One of the most popular ways to ostracize people is to demonstrate that while it is acceptable to discuss marginalization and segregation, it is unacceptable to be directly exposed to such circumstances. Sure, going to the fundraiser for single parents is fashionable, but few people knock on the doors offer babysitting or barter chores if possible. This behavior leads to racial and socioeconomic segregation, leaving already distressed populations without resources to change their lives. Unfortunately, because many government entities are managed by people with elite status, few are willing to change how local housing markets are structured to integrate neighborhoods.
Those in neighborhoods with means have the time and energy to devote to making sure that their communities remain “as is,” meaning that those present feel empowered to maintain present conditions even if the area had previously been different. Residents who only value the historic architecture of a community but not the demographics may spur further inequities by being unwilling to research how their neighborhoods have changed. With the complicated history of any nation, it becomes vital to reorganize neighborhoods to reflect the reality that the city wants represented because without acknowledgment, alienation is inevitable.
Additionally, the lower classes are simply unable to devote as much time to sustaining a solid voice when planning methods are being addressed. Most work variable schedules and multiple jobs to deal with the rising costs of living; thus, they cannot fight the fast food franchises and the predatory loan services that engulf their neighborhoods. Business placement shapes how neighborhoods are developed, and areas without sustainable amenities (banks, health clinics, professional services) will always be valued less than neighborhoods with those businesses. Therefore, underserved communities remain such because people outside those communities are allowed to shape them–at least until developers discover potential economic opportunity.

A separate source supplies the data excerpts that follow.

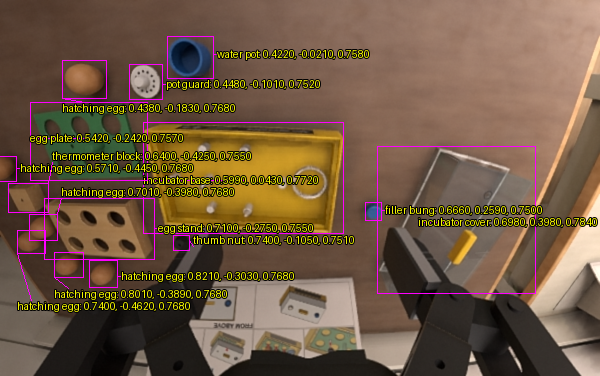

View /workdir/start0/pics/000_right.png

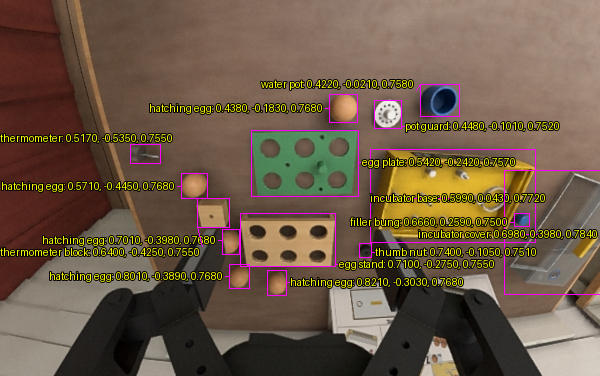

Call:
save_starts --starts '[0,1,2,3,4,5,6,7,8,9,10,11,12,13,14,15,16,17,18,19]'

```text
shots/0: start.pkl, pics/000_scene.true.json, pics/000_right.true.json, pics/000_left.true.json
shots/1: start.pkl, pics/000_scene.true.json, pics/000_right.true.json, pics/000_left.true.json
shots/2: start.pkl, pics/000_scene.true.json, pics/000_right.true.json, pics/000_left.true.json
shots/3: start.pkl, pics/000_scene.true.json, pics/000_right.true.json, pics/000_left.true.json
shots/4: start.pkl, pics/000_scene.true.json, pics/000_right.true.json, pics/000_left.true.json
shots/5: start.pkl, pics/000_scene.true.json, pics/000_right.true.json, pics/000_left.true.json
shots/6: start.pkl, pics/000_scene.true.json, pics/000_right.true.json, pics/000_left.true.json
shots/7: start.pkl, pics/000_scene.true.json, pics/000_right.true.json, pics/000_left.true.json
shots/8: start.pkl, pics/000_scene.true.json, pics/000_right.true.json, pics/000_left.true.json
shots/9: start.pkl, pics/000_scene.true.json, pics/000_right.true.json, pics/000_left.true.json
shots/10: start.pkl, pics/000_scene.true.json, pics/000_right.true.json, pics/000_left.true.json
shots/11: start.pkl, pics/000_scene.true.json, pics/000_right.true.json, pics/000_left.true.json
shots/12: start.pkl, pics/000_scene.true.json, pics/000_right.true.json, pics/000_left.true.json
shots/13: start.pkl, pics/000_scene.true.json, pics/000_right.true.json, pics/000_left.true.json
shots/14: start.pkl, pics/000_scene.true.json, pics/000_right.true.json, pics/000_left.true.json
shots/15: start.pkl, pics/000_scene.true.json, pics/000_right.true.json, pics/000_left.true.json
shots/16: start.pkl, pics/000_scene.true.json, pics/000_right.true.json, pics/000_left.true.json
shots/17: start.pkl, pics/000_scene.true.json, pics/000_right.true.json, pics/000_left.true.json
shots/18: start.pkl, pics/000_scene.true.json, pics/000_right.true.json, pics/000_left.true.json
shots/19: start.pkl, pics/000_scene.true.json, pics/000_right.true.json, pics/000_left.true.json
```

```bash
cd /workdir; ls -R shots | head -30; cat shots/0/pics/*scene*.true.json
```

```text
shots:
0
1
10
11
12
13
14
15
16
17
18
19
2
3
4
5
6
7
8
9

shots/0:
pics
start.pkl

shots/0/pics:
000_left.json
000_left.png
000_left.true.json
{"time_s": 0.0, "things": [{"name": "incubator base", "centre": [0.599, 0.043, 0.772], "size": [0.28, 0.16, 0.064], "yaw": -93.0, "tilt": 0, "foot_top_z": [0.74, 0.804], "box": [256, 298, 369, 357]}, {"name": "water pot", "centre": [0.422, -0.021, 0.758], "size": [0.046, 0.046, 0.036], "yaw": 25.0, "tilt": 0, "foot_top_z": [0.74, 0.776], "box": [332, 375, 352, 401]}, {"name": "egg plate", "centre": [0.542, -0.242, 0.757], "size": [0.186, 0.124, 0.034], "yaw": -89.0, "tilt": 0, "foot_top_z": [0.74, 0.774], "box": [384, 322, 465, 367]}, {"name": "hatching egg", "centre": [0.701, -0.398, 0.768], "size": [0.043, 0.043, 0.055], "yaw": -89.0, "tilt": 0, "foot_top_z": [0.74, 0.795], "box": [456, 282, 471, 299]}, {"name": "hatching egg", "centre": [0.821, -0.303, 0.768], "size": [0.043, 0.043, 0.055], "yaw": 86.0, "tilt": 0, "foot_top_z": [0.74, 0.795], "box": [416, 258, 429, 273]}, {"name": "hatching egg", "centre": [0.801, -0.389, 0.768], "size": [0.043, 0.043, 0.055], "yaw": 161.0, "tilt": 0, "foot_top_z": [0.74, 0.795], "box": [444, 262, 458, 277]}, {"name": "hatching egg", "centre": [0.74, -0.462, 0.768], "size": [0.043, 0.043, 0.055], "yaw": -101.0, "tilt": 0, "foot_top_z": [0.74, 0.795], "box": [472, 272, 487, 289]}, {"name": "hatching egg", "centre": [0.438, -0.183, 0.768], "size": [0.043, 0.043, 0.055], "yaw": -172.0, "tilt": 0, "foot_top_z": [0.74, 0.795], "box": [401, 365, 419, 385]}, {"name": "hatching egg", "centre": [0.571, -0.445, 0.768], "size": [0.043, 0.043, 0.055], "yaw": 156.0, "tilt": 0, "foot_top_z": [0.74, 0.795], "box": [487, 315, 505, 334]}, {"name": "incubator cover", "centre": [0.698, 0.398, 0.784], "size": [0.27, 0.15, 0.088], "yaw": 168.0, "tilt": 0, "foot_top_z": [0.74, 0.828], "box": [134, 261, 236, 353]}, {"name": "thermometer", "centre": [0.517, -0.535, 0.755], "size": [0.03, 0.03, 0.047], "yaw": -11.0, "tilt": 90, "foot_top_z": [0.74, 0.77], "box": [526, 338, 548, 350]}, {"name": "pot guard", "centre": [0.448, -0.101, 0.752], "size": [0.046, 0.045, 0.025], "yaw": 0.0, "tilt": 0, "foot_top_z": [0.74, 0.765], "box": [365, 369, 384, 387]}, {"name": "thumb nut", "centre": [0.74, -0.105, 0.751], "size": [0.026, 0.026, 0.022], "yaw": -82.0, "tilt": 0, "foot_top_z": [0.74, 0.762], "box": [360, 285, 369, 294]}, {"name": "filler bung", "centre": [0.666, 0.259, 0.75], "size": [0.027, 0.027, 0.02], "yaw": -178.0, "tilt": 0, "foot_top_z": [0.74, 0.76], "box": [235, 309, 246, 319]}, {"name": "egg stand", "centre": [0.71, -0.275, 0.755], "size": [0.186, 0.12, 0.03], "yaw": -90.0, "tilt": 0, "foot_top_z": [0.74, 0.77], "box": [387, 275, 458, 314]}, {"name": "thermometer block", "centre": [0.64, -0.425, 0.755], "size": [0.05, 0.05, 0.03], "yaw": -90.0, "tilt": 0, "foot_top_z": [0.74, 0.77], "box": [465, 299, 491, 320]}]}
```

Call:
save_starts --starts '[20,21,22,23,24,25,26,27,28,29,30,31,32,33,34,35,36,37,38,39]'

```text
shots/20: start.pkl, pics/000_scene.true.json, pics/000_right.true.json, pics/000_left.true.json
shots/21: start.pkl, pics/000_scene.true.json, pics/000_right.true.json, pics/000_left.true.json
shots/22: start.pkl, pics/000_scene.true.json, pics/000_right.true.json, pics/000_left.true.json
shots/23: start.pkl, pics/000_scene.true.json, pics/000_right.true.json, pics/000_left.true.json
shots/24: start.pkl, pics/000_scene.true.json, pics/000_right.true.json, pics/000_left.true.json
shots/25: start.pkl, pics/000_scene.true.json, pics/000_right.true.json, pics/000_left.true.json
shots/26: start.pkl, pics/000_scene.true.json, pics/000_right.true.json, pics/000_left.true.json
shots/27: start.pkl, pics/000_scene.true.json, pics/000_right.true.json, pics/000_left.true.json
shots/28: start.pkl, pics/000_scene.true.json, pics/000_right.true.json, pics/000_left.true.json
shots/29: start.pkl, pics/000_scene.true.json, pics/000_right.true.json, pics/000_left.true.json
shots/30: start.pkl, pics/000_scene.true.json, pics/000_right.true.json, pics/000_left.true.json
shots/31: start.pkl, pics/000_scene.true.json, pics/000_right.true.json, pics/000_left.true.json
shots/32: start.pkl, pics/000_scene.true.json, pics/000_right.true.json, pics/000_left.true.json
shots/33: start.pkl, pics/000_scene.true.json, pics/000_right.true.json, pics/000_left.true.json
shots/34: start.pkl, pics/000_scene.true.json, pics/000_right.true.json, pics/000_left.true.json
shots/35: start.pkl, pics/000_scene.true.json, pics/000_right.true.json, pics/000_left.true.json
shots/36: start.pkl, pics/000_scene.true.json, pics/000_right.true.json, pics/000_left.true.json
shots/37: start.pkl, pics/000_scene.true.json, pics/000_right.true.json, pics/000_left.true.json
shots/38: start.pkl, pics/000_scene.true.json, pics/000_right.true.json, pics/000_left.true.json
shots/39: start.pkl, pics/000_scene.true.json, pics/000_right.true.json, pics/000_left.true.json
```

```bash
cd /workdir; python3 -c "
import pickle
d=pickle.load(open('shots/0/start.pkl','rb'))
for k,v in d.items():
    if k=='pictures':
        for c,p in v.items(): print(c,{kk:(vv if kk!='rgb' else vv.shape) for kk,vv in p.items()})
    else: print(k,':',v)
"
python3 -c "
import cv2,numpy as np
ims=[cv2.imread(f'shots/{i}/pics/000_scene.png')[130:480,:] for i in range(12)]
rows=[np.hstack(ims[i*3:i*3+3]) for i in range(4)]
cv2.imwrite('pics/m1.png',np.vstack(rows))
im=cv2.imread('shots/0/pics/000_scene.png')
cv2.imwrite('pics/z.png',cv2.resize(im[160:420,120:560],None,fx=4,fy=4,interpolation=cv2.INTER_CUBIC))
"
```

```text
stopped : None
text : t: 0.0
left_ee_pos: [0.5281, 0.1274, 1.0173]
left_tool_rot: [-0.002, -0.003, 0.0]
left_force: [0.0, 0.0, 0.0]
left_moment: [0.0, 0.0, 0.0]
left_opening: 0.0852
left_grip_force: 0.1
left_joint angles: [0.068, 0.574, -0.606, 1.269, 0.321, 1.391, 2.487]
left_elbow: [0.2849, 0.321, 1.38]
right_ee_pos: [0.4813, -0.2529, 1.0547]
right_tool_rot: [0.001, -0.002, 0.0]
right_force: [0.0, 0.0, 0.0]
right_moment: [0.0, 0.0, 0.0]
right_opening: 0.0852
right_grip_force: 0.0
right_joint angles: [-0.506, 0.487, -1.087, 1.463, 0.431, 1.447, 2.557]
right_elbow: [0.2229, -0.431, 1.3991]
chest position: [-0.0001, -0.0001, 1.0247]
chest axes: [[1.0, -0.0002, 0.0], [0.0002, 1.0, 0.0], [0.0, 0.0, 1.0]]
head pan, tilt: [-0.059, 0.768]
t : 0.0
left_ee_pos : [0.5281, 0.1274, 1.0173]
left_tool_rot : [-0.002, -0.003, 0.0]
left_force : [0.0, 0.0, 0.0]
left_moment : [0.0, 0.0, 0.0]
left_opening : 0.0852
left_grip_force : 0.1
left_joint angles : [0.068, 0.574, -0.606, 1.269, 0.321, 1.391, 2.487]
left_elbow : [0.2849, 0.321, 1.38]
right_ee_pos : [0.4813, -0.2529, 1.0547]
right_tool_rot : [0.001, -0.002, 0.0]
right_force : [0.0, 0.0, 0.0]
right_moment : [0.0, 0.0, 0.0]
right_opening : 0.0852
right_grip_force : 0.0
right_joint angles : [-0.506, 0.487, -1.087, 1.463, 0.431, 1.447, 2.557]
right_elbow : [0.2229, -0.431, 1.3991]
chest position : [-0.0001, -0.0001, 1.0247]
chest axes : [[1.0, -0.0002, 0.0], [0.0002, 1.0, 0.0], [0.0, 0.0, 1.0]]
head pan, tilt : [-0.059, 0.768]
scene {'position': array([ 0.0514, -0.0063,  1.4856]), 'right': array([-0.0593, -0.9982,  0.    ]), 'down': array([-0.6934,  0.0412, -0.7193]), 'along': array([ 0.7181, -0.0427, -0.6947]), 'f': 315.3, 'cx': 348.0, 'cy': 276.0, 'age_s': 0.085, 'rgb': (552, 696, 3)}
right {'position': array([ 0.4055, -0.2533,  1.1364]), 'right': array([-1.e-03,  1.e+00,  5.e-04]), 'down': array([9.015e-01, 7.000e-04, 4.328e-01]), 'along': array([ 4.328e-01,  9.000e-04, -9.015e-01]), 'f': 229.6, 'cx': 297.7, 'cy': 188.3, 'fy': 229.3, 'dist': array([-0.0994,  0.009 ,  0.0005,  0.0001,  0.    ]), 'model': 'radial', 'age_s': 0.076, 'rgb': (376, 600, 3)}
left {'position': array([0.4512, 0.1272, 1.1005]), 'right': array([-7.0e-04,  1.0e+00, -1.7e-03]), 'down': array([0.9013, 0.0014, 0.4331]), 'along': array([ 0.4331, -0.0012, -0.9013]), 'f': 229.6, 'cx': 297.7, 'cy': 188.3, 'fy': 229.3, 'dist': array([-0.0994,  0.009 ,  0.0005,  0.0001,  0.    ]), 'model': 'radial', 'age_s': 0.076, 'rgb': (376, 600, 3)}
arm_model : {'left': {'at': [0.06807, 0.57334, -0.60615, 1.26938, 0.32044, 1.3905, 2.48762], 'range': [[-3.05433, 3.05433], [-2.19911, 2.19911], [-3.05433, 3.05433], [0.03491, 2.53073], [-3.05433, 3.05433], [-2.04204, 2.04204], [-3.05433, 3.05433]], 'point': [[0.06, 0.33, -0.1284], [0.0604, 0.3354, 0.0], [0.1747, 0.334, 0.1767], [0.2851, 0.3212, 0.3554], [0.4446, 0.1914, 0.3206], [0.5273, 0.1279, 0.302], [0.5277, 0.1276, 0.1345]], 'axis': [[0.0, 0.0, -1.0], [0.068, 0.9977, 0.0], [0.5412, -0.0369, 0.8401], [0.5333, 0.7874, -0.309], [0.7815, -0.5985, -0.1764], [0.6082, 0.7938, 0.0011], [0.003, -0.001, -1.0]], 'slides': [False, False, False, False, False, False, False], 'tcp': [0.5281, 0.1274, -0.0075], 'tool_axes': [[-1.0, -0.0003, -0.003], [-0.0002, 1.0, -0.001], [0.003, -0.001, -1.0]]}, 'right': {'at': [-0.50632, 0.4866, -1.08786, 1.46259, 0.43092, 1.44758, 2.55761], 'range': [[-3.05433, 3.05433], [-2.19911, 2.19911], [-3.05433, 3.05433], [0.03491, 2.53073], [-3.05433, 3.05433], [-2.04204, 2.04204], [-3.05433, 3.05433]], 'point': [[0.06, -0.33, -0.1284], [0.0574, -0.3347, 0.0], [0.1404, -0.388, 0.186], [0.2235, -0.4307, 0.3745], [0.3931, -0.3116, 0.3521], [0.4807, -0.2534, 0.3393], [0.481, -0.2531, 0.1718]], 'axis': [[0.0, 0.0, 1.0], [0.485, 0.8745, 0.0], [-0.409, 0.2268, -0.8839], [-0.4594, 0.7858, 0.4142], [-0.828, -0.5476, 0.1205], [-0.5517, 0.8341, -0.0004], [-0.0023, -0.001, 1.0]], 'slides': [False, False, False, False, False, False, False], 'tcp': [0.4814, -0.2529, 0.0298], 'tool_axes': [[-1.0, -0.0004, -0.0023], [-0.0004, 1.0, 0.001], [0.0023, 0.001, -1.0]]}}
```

Finally, depressed areas remain so for decades because instead of recognizing the average costs of each neighborhood or planned community, government entities focus on cities as a whole. Consequently, most of the working poor ends of living on the margins of economic hubs because of market distortion based on luxury housing versus tenement housing. Often, areas that were historically popular or draw national interest become the first areas to allow displacement while areas that could have gained sustainability remain neglected due to brand failure.
In a surprising turn of events, people are beginning to notice these inequities, and the US Department of Housing and Urban Development have been taken to task by the courts. People are finally being forced to accept that there is no logical explanation for separation by race and/or socioeconomics–especially since it costs more in infrastructure. Abstract integration does not count when cities are truly committed to righting the wrongs of previous eras.